CPT testing shows what happens to the corrosion resistance when the material is changed. A higher CPT value will show that one stainless steel grade will perform better than a lower-value grade; however, the value cannot be used directly to predict performance in a real-world application.
What is pitting corrosion? Stainless steel gets corrosion resistance from a thin, invisible, insoluble layer of chromium, iron oxides and hydroxides that form spontaneously on the surface. This passive layer is only a few nanometers thick, but it effectively keeps the metal underneath isolated from its surroundings. This means the electrochemical reactions that cause corrosion are slowed to a fraction of what they would be without the passive layer. Moreover, it reforms spontaneously if the metal beneath the passive layer is exposed, such as by mechanical damage or scratches.
Some environments can cause the permanent breakdown of the passive layer, causing corrosion on the unprotected surface. In uniform corrosion, this breakdown is widespread. In contrast, pitting and crevice corrosion occurs through the localized breakdown of the passive film. In many practical situations, stainless steel corrosion failure occurs due to this localized attack.
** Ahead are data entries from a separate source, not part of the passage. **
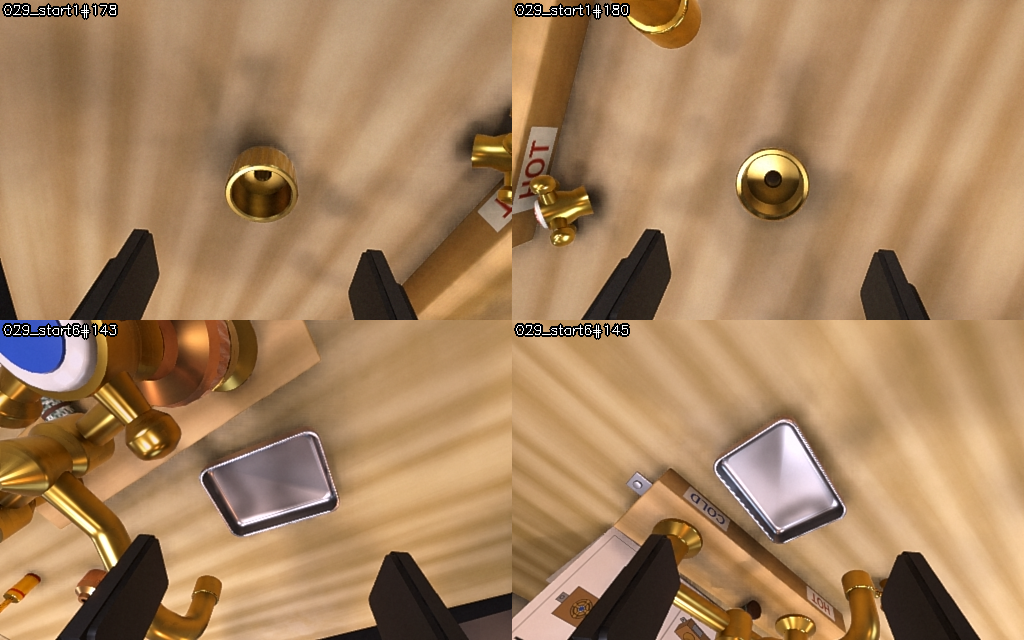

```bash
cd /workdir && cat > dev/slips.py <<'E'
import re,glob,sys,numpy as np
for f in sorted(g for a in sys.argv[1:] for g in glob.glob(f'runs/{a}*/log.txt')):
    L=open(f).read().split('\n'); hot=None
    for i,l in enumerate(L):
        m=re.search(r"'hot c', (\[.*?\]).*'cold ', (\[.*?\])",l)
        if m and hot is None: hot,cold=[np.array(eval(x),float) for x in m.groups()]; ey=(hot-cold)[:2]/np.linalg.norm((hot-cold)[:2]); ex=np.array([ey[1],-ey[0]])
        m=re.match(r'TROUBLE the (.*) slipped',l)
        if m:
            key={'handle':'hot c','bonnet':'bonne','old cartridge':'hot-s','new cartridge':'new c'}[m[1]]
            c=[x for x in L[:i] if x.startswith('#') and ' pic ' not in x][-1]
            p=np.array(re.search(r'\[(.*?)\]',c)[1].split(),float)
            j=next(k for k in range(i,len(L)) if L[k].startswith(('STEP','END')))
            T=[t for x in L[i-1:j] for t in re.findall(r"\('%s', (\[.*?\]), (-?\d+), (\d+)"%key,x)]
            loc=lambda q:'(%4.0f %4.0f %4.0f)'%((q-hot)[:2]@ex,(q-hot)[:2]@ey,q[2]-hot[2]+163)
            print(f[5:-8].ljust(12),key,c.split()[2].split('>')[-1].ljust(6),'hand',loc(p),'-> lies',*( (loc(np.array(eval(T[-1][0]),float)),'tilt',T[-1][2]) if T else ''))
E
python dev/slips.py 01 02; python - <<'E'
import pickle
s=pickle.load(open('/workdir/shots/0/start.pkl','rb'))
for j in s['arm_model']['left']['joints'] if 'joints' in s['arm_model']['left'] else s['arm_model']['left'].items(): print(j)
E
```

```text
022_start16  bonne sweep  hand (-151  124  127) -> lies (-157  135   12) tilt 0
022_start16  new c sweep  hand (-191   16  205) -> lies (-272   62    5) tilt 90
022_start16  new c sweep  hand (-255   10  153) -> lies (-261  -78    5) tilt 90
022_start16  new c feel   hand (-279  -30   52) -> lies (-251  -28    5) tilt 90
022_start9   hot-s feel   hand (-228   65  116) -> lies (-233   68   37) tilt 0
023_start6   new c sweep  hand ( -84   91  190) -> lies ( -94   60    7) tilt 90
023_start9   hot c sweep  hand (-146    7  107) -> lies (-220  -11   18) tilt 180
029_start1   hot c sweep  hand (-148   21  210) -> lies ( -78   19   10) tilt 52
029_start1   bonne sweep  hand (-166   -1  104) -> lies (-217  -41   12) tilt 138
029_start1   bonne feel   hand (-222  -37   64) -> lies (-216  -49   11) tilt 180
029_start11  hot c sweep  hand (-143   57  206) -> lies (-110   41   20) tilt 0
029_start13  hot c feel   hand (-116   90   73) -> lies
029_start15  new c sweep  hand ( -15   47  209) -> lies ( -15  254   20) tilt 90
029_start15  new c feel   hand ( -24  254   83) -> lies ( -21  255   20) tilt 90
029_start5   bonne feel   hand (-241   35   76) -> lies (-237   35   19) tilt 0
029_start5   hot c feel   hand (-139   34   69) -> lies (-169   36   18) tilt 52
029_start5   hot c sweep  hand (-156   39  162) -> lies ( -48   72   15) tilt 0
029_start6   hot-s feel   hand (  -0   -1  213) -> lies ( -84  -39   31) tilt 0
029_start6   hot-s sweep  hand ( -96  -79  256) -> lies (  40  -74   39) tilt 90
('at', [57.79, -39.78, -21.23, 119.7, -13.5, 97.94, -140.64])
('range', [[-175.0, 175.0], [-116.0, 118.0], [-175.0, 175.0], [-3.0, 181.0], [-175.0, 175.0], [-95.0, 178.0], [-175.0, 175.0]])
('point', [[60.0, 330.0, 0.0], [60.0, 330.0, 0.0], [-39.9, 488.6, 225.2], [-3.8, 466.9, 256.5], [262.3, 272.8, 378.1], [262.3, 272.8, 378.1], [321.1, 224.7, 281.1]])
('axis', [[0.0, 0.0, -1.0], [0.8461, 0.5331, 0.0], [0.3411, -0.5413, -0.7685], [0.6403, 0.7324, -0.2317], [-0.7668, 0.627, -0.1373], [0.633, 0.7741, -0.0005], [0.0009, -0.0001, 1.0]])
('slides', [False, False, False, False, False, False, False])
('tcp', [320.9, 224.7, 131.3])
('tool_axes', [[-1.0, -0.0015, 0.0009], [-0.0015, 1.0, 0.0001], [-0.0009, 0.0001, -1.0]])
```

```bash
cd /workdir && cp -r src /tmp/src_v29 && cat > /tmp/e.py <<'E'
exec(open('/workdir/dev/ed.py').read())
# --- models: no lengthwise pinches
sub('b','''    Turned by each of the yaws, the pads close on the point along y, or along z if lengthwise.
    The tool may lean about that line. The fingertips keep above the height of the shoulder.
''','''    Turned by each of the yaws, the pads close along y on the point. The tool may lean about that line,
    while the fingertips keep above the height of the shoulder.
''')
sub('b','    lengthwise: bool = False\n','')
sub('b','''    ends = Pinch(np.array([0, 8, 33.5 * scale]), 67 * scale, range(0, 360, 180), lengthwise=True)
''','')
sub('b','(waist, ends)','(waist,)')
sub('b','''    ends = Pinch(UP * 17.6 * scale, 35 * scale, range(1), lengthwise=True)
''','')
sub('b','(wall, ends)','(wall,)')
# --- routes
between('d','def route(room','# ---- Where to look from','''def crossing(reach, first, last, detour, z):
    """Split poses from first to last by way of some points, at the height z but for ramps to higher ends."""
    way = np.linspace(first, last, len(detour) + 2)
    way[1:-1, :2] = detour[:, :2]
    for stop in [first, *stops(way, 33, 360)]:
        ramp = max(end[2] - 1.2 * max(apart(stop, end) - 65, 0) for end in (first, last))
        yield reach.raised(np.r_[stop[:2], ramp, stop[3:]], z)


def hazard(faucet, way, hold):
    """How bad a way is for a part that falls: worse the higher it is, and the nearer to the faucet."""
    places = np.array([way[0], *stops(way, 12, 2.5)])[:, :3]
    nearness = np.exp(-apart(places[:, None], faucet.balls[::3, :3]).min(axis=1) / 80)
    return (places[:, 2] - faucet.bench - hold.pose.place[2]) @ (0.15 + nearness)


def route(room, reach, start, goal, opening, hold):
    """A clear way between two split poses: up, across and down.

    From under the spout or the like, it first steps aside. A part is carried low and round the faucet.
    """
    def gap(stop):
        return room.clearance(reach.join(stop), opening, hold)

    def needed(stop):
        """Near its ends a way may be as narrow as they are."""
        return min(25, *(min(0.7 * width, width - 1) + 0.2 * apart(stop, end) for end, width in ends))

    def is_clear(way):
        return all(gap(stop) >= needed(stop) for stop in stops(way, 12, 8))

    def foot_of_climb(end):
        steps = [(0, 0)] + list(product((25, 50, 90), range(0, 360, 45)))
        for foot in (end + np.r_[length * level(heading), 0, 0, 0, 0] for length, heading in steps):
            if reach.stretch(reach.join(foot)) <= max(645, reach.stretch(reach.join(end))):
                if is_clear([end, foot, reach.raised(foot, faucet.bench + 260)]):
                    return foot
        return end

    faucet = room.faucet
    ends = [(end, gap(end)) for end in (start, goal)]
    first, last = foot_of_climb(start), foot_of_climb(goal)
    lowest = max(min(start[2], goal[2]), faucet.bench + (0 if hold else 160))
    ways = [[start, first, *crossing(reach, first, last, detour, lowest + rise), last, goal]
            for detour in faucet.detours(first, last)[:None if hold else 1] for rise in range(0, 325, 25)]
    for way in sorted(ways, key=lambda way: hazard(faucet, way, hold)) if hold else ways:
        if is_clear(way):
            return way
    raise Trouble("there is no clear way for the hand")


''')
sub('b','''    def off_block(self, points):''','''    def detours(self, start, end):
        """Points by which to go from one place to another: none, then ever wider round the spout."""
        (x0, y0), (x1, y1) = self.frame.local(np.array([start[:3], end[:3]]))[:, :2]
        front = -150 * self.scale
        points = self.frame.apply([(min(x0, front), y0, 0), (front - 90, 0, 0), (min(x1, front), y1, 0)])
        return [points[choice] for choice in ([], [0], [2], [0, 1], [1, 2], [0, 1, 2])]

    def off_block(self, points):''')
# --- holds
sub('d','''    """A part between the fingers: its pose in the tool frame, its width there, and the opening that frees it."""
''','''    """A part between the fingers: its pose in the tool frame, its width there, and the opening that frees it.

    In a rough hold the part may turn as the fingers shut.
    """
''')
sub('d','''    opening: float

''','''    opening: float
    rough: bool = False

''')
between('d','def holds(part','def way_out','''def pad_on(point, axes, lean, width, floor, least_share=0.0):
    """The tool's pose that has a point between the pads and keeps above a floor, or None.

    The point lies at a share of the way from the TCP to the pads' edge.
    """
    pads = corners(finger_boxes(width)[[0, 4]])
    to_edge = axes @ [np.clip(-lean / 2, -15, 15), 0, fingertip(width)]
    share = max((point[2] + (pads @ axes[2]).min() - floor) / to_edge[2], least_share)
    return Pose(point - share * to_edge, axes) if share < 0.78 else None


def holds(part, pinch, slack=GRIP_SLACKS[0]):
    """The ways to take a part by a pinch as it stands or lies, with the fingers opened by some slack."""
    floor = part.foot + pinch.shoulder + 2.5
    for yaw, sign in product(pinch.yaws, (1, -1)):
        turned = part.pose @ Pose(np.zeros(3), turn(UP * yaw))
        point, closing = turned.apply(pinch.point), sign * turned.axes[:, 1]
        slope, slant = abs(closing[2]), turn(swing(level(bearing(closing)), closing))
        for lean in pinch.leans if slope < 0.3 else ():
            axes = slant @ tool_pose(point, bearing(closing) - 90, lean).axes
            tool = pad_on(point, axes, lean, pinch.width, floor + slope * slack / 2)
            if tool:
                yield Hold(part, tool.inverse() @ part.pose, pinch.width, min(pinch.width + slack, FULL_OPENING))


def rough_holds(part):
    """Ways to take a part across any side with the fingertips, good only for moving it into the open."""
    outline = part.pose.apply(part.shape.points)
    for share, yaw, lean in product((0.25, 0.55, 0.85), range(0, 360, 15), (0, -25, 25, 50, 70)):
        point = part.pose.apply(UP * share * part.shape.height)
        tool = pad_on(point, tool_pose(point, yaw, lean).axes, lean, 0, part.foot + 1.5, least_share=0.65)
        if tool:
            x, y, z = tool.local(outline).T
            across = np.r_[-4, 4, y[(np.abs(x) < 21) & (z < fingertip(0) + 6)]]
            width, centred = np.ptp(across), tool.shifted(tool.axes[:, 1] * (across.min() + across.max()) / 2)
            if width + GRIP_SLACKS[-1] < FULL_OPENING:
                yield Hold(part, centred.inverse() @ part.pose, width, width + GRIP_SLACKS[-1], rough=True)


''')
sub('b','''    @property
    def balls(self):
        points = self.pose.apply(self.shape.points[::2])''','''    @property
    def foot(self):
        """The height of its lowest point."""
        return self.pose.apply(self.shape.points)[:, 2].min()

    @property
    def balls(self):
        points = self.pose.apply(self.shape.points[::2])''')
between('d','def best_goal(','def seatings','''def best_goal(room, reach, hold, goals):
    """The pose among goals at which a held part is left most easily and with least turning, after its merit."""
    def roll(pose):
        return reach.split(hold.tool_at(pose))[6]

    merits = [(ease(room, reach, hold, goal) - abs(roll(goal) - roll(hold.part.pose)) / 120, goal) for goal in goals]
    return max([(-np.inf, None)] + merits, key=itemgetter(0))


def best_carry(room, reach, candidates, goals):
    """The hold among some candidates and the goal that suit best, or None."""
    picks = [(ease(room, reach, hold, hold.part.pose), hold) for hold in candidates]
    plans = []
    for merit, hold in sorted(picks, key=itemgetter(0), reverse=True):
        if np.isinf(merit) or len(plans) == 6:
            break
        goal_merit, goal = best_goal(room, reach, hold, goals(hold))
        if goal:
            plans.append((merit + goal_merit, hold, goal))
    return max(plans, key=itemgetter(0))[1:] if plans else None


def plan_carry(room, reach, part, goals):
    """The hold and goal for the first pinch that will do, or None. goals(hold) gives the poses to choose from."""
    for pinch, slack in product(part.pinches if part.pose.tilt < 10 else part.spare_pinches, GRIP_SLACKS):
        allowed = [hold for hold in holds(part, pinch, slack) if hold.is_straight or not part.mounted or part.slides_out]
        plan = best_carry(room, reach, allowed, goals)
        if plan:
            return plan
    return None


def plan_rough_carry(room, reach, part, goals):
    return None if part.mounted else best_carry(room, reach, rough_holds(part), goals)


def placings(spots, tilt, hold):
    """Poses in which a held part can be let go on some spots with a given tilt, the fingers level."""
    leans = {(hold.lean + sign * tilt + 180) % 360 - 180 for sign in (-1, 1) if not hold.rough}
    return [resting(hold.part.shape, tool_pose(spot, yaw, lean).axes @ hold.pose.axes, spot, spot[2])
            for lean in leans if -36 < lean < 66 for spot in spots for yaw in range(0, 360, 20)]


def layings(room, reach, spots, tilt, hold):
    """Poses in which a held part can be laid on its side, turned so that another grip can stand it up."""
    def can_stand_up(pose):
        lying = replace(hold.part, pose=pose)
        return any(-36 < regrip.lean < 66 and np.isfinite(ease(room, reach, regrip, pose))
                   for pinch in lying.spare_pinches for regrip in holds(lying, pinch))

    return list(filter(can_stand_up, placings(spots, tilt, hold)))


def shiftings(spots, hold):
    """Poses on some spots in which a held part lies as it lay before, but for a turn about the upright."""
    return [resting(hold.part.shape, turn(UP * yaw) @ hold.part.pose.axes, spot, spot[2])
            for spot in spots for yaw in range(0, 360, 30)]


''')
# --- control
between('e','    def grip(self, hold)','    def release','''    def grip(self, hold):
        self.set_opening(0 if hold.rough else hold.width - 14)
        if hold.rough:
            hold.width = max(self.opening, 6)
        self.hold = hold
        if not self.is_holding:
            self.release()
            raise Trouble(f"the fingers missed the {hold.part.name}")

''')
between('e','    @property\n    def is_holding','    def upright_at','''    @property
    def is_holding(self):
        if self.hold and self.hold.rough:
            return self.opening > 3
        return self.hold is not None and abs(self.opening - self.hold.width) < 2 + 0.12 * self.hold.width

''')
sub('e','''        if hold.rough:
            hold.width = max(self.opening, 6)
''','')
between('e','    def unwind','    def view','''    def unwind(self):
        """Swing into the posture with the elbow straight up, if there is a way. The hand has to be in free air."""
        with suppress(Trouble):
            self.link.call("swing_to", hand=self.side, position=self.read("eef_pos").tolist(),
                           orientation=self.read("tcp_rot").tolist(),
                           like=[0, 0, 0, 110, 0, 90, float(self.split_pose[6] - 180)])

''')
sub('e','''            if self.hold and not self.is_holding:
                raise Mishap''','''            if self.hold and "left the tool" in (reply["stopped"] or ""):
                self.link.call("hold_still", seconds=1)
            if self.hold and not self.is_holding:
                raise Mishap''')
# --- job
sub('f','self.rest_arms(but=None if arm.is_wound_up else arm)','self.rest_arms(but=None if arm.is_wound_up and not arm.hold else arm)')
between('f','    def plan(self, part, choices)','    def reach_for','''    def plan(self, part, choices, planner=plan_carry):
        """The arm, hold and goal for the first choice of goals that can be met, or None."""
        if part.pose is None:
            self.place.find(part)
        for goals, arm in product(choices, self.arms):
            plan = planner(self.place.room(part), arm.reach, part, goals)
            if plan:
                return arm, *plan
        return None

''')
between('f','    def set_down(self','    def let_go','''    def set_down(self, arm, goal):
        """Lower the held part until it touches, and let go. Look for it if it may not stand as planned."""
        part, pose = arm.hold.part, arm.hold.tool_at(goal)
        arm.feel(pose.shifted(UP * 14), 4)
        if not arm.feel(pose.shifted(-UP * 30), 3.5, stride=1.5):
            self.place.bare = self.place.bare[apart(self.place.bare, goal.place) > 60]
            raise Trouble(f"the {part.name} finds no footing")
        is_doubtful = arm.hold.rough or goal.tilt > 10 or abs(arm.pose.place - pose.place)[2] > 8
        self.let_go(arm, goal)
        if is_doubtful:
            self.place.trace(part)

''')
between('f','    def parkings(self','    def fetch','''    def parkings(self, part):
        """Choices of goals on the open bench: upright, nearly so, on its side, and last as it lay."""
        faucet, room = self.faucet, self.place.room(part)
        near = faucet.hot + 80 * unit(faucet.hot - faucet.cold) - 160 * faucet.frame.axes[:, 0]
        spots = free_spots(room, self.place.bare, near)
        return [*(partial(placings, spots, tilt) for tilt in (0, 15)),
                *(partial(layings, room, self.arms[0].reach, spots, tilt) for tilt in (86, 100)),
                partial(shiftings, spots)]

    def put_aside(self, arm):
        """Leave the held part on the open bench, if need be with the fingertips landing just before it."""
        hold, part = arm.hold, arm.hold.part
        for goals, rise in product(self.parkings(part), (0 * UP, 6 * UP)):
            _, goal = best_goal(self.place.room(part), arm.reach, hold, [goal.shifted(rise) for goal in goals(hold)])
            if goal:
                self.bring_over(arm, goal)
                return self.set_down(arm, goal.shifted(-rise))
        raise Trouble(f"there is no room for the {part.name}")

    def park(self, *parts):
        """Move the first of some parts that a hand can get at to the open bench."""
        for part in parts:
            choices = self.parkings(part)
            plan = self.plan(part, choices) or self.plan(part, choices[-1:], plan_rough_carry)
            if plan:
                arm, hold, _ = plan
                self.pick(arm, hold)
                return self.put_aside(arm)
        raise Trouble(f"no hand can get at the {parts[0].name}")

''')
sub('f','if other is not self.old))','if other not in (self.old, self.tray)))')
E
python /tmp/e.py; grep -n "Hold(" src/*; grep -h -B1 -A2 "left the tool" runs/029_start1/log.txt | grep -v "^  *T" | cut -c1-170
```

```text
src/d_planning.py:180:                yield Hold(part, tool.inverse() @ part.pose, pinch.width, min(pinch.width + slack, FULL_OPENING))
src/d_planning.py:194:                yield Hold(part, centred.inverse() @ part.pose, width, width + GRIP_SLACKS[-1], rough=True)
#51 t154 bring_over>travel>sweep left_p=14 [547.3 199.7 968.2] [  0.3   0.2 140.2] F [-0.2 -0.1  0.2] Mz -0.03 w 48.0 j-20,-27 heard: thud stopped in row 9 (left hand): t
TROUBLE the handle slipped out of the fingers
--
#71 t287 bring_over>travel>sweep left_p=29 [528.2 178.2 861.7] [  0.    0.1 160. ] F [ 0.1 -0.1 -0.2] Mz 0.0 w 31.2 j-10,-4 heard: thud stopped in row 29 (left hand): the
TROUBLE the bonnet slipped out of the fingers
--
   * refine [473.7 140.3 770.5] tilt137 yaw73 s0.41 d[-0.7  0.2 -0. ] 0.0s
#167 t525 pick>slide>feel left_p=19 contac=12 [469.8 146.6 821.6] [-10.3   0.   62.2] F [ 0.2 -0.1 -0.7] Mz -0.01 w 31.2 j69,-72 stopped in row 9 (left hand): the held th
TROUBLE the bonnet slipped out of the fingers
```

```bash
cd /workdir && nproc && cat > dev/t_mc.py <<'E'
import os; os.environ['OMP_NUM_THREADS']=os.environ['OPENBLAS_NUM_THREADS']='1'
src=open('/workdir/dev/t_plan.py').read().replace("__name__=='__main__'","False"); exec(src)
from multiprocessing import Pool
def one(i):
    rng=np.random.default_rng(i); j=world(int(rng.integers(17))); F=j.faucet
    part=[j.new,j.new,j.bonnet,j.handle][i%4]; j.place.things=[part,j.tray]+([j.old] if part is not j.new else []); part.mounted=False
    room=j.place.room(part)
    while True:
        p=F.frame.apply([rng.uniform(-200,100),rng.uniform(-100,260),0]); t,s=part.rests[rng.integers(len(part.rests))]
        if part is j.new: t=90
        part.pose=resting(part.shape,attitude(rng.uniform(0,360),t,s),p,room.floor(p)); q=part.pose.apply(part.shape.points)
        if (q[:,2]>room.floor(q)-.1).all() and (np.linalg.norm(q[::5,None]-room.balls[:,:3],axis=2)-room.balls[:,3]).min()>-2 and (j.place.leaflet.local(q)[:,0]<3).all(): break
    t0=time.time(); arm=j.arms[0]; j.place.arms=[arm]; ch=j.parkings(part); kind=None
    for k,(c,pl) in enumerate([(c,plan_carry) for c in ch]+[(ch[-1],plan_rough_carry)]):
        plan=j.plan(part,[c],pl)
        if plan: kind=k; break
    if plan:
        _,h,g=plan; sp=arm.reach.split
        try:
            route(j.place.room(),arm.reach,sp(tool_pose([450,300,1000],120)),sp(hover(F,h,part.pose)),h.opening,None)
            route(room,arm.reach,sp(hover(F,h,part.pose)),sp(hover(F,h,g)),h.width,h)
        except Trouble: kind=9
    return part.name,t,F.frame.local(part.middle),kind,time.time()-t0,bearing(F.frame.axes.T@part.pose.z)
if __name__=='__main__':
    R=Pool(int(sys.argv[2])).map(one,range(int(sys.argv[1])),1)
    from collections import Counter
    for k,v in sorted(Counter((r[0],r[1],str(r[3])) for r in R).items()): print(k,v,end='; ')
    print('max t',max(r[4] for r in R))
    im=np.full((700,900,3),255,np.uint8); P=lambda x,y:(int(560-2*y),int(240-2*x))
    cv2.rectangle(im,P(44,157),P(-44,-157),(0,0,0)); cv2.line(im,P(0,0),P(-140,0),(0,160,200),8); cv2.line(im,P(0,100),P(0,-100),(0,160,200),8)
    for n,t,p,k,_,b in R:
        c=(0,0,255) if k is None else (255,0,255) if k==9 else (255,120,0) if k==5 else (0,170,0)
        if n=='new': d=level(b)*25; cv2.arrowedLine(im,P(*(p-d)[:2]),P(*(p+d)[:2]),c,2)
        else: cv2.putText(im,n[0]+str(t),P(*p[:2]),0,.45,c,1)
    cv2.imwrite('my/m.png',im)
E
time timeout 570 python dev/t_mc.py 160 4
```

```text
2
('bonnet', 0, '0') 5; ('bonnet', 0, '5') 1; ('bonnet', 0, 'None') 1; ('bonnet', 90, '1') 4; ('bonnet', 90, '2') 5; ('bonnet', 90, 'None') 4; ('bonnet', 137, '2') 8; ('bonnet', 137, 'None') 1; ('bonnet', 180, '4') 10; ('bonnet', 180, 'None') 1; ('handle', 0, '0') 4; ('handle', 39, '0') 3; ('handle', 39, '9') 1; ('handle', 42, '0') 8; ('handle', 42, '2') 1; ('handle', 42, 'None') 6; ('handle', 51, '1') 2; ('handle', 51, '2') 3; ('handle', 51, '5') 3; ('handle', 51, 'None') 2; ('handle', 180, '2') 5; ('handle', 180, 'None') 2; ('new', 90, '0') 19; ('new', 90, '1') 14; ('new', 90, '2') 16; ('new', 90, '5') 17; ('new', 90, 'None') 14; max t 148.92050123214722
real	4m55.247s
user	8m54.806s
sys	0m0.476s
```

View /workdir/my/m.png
Pitting corrosion is characterized by surface attack at small discrete areas, typically in the presence of chlorides, and can be associated with a local discontinuity of the passive film, such as an inclusion or surface damage. However, pits can also initiate on a seemingly perfect surface. A pitting attack often propagates at a high rate, quickly causing corrosion failure. Pits can appear small at the surface but may be much larger underneath. Moreover, the small pit opening at the surface may be covered by corrosion products. Therefore, pitting corrosion could remain undiscovered until it causes perforation and leakage.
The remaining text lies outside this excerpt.